Comprender que no hay culpa. Que los exiliados son víctimas de las situaciones que los llevaron a salir del país y no hablaré de culpables de esas situaciones porque son muy claros en países donde un gobierno lleva más de una adolescencia en el poder.  

De las cosas que escuché como recurso estaba también realizar actividades como deportes y tener lo que se llama “redes de apoyo”. Para mí eso puede ser considerado ir armando una vida.  

Pero el punto fundamental luego de no culparse ya armar una vida es ir haciendo ese proyecto. Decir que vas a estudiar algo y tener un plan de cinco años, decir que vas a emprender y en tres cuatro años proyectas tu negocio en otro nivel o incluso decir comprar una casa y montar una pulpería para la jubilación, porque todo lo que abonaste al Seguro desaparece ante un gobierno que no respeta a los adultos mayores.  

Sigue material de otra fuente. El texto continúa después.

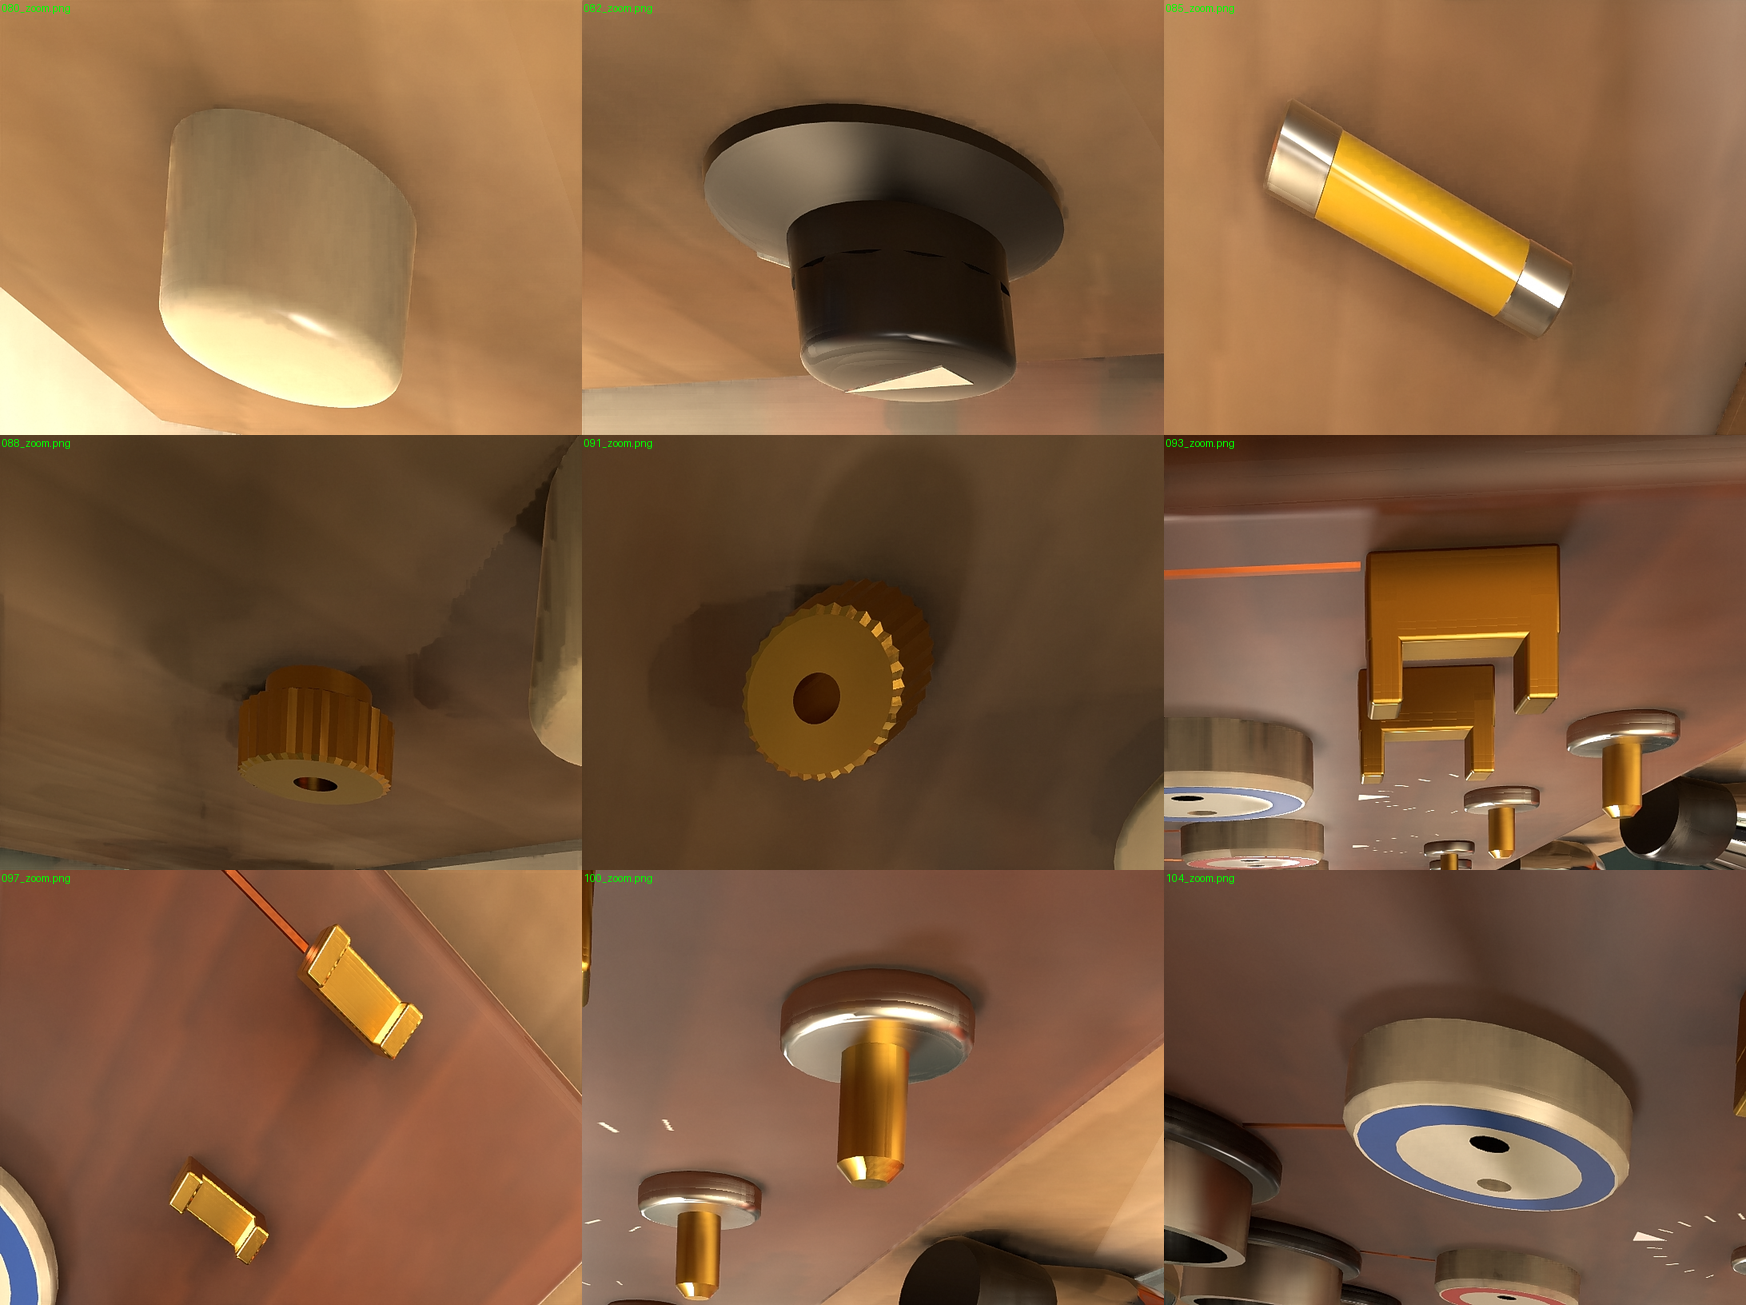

La emergencia del exilio se extiende porque no dejan de exiliarse nicaragüenses que, por seguridad, por resguardar la vida, la libertad, salen y sufren la muerte de un sueño, de un proyecto de vida.  

Espero los proyectos para apoyar a los nicas en el exilio incluyan apoyar a la familia para que sepan que el culpable no está en casa, que incluyan trabajar esas redes de apoyo y esos proyectos, pero sobre todo, esas condiciones que les permitan responder con claridad “qué vas a hacer en los próximos cinco años”. 

La autora es licenciada en Ciencias de la Comunicación.